Spot gold hit a record high of $1,622.49 an ounce on Monday as U.S. President Barack Obama warned that failure to reach an agreement to avert debt default could cause a deep economic crisis.

"Declining mine supply, higher production costs, and less central bank selling are almost turning gold into a bit of a supply and demand commodity, even though 95 percent of its behaviour is still currency or investor-flow related," said Robin Bhar, an analyst at Credit Agricole.

"But if you're holding gold you're not going to want to sell it against a background of strikes in South Africa, which is the fourth-biggest producer."

South Africa was once the world's largest gold producer, but in 2010 ranked behind China, Australia and the United States, Reuters' data showed.


Should the strike be prolonged, it could hit the already strained power supply along with coal exports.

Power utility Eskom said the strike posed no immediate supply danger to its coal-fired plants as it has extra stocks.

Optimum Coal, South Africa's sixth-largest coal miner, which sold 10.6 million tonnes of coal in the 2010 financial year, is operating at 10 to 20 percent of its normal capacity due to the strike, it said on Tuesday.

Unions and employers in the sector resumed talks on Tuesday in a bid to end the coal dispute.
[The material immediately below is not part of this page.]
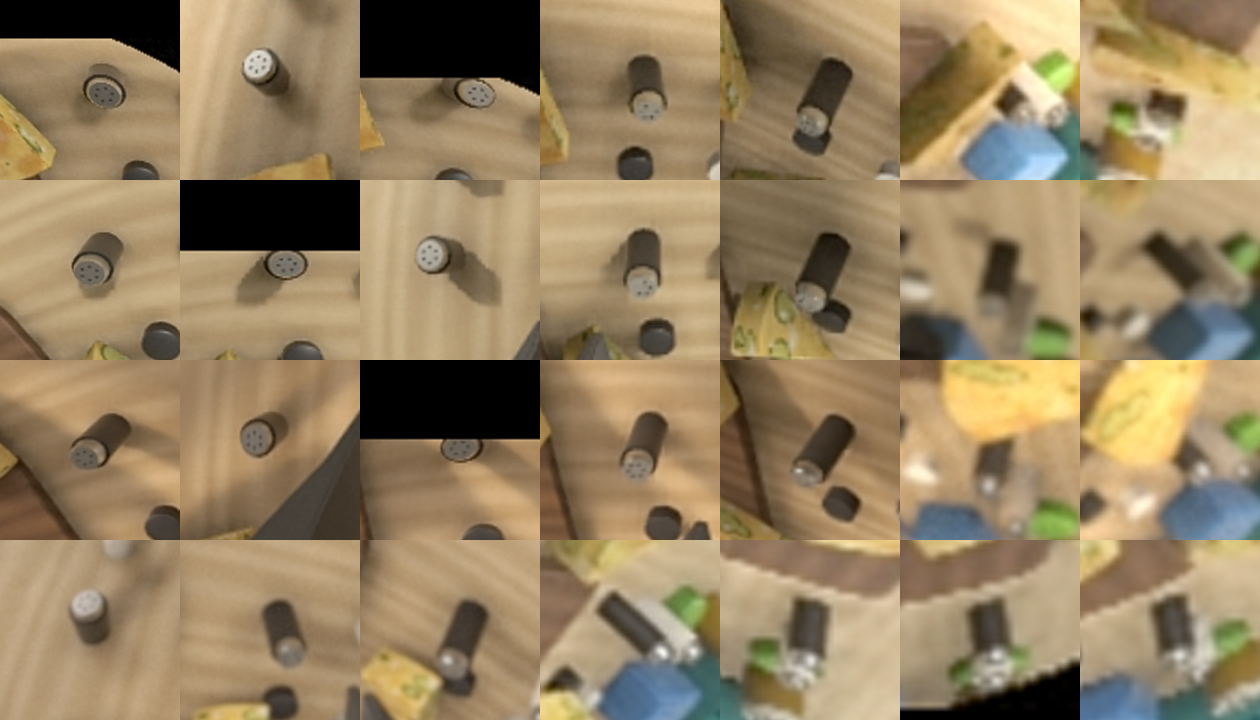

The NUM has been seeking inflation-busting 14 percent wage increases, above the employers' offer of 7 to 8.5 percent.

Employers over the past two years have struck wage deals averaging about 8 percent. Many companies view above-inflation settlements as a necessary cost of doing business in South Africa. They have also slashed jobs over the period to make up for the higher personnel costs.

Unions will also hold talks with employers in the fuel sector, hoping to end a strike which is into its third week and has left hundreds of pumps dry across the country.

Economists have said wage settlements well above inflation could hurt competitiveness and the long-term outlook by driving up the labour costs.

But unions argue the official inflation rate does not reflect the full impact of rising food and fuel prices on the incomes of its rank and file.